As she studied him, the extent of his handsomeness was revealed, with those proud high cheekbones, dark slashing eyebrows, lean cheeks, a bold forehead, nose and chin and that mobile expressive mouth. When he was awake, intelligence and aggression carved him into a natural biological weapon. He was such a battering ram of a male, his personality was the kind of force that could roll over a country and bring down a government. No wonder the Dark Fae reacted so strongly to the possibility of him moving into their lands and home.

He’d had fun yesterday. Fun. She thought of him sprawled in the armchair in the downstairs study, calmly demolishing pastry after pastry while Aubrey looked at him in shock. Or what about that god-awful dinner? A variety of people looked daggers at him and tried several times to deliver a direct verbal cut, while he plowed through alarming amounts of beautifully prepared food with evident enjoyment for the cuisine and a monumental indifference for anybody else’s opinion. It wasn’t that he didn’t get that people had been trying to insult him. He just didn’t care.

She pinched her nose hard and bit her lip to keep from laughing and waking him up. He needed so much less sleep than she did, and to the best of her knowledge he had not had a chance to rest since he had arrived in Chicago. She wanted to enjoy this rare treat of watching him while he slept.

She had to learn to trust him, he’d said. He was right. Yesterday he had gleaned a surprising amount of information just by observing people, and he had a clear, strong vision of what he needed to do. His ruthlessness, his aptitude for tactics and strategy, and his incisive logic and investigative skills were all natural fits for the position he had reached out and taken for himself.

She took a deep breath and sighed. For the first time in what seemed like forever, the tight, restricting band around her chest was gone. She felt lighter, full of hope and optimism.

Tiago’s compilation of facts was persuasive. She believed as he did, that a killer lay in quiet wait in the house. But she now believed that the killer would be caught, and that she and Tiago had a fighting chance in this new life they had begun to carve out for themselves.

Belief, hope, optimism. Passion and laughter. A sense of safety. Look at the wealth of gifts he had given her. Just days ago she had been drunk, injured, frightened and alone.

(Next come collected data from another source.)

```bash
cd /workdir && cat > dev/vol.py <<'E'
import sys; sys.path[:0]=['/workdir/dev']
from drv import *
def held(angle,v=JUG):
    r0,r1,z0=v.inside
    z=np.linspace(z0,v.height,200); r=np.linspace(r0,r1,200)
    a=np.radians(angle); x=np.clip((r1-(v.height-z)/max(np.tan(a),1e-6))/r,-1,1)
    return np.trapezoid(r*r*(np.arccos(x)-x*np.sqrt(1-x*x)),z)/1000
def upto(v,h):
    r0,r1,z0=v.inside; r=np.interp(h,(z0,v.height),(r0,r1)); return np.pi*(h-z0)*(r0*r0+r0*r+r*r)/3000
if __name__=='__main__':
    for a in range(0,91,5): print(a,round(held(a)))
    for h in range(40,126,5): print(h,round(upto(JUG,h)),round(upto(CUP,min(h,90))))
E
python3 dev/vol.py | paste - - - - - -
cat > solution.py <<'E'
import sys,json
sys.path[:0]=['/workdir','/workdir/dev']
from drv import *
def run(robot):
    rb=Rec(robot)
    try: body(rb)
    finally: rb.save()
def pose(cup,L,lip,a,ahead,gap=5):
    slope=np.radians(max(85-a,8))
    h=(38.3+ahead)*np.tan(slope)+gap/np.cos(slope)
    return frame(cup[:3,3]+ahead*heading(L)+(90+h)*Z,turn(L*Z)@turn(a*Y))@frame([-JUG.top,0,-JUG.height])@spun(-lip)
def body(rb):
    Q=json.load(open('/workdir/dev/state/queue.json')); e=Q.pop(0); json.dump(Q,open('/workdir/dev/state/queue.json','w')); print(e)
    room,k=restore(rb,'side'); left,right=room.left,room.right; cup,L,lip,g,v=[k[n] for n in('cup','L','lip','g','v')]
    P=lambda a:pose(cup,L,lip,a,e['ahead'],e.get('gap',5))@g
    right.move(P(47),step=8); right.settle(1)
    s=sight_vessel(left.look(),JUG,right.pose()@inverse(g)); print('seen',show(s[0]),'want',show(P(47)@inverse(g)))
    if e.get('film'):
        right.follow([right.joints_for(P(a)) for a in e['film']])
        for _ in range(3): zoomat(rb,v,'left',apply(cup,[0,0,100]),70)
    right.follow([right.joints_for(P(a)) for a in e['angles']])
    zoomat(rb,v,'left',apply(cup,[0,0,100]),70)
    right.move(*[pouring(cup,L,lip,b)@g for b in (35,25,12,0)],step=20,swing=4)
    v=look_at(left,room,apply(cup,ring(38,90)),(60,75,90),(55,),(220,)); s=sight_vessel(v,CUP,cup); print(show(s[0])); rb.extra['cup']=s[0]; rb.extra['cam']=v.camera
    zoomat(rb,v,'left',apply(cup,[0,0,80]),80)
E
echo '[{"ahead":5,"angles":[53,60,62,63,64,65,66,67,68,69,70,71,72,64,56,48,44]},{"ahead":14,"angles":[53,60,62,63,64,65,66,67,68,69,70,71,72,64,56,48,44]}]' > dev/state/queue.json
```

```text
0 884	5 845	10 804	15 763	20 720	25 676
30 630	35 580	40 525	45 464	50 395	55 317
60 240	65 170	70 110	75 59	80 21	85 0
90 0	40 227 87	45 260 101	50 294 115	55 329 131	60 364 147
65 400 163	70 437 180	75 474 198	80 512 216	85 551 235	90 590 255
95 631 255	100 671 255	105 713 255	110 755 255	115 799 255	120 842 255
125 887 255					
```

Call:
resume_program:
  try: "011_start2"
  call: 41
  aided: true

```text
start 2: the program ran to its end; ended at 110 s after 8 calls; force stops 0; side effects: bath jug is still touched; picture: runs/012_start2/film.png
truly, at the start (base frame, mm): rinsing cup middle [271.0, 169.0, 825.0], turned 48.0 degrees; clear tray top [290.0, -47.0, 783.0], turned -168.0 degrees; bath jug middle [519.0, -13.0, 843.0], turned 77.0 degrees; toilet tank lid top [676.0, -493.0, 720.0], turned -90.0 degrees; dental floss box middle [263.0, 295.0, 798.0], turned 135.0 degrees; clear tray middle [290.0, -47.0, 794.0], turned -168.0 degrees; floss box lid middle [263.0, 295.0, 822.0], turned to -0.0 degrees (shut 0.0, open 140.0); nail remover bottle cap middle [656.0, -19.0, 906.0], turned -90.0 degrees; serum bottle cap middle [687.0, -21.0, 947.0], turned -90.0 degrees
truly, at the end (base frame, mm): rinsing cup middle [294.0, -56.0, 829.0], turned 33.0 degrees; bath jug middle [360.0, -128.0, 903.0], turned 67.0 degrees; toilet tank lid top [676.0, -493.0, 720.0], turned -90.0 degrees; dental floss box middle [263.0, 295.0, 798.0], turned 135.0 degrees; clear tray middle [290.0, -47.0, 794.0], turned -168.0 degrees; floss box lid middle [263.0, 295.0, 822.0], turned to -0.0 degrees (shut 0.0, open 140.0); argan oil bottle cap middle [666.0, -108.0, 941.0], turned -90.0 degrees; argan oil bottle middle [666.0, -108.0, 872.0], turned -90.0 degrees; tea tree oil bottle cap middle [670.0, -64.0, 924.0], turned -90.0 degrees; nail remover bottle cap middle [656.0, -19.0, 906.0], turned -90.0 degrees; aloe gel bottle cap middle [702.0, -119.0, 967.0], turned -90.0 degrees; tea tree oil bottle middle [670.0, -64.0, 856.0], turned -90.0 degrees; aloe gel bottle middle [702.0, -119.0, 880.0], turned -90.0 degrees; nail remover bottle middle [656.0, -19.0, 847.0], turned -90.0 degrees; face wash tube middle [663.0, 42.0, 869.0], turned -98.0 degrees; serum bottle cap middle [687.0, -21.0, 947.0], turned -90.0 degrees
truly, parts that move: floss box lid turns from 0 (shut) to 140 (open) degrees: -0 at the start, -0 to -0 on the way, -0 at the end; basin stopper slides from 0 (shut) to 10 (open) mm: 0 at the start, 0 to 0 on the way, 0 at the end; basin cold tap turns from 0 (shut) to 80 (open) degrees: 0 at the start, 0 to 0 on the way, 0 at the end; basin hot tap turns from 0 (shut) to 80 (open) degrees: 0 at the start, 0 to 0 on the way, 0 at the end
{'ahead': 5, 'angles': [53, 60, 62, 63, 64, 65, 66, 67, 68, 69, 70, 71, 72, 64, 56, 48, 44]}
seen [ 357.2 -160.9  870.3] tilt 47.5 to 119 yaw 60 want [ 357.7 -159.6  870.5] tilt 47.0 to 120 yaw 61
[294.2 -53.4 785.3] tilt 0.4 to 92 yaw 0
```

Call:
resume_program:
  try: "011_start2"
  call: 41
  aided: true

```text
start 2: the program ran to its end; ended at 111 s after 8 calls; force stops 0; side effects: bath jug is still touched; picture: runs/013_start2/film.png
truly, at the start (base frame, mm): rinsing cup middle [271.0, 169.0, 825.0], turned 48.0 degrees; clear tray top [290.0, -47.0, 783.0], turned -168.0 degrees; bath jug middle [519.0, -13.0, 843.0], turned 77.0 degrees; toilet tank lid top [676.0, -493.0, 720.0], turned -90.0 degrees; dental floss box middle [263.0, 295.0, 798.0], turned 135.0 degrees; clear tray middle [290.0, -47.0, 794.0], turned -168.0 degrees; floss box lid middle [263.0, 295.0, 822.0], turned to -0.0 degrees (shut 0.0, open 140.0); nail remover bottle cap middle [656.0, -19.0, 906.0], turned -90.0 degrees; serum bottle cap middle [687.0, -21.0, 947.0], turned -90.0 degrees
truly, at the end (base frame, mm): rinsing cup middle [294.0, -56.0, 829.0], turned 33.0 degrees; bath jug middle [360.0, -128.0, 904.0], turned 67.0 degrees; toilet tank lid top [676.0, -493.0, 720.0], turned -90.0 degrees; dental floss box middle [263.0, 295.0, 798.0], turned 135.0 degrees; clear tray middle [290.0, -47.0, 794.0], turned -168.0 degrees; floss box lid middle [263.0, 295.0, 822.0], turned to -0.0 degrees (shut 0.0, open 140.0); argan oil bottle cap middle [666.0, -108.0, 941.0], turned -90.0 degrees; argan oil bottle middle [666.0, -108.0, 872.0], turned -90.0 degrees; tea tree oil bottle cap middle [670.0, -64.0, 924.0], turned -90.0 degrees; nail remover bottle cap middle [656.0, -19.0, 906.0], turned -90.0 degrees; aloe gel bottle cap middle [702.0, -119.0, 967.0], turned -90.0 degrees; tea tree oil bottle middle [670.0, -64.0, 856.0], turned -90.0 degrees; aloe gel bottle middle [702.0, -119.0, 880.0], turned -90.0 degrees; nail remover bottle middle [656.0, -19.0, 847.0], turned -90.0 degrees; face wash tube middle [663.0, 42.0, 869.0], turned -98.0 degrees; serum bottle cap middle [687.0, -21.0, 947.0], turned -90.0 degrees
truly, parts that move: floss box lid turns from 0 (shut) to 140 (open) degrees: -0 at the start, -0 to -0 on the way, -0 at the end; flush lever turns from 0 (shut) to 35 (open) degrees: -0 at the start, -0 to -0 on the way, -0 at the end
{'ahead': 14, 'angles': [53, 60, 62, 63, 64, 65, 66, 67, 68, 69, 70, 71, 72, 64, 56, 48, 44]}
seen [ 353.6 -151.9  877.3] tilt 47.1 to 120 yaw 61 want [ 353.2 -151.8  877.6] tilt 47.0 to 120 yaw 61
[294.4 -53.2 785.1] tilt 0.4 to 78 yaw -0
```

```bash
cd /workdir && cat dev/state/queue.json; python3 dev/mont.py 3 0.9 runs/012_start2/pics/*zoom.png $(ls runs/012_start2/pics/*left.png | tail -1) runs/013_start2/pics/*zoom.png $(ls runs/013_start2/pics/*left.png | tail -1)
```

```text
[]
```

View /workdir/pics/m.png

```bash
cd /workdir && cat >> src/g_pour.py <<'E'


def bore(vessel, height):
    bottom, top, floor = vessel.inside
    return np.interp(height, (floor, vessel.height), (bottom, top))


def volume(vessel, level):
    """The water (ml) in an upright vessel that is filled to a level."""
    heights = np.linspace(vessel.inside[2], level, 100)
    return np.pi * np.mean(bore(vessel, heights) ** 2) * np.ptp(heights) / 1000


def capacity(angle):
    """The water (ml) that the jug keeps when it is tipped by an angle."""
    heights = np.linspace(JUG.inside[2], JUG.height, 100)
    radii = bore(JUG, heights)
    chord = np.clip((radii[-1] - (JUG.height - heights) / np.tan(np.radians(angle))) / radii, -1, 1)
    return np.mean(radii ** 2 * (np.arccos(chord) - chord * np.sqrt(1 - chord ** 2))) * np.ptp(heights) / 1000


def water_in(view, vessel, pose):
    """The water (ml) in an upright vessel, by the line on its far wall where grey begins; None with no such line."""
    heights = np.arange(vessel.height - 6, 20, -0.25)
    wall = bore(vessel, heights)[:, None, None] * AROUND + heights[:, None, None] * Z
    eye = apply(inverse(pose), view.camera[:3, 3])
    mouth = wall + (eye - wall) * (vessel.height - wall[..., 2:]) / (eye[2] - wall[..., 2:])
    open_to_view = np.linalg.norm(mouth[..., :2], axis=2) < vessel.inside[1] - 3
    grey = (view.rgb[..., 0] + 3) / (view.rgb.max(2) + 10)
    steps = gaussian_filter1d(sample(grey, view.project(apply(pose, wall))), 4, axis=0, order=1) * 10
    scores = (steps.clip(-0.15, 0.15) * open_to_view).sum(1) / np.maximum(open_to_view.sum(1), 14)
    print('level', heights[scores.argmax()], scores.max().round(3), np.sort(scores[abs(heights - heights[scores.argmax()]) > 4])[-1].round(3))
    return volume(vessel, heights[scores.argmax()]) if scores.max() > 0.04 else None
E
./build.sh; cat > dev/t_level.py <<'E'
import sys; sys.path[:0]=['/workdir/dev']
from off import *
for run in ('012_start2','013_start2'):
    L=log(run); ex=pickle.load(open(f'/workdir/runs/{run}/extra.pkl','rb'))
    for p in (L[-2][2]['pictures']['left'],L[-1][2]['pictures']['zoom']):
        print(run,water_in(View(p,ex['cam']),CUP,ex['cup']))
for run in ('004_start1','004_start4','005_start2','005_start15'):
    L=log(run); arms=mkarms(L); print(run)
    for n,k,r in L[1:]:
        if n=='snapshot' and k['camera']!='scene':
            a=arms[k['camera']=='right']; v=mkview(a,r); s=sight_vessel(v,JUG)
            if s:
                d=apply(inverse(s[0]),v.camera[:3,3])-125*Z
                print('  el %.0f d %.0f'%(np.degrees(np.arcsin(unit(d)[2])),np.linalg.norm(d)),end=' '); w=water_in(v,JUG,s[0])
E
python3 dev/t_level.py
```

Overcome with emotion, she pressed a kiss to his warm pectoral. She watched his face as he stirred, his beautiful mouth pulling into a sleepy smile. He put a hand to her cheek and fingered the pointed tip of her ear. She felt his penis stiffen against her hip, felt her own responding clench of hunger, and she indulged in a luxurious full-body stretch that moved her body along the length of his.

“Faerie, you sure do know how to make a man glad he’s alive,” he said. His morning voice was gravelly, deeper, and it rumbled against her cheek. He yawned.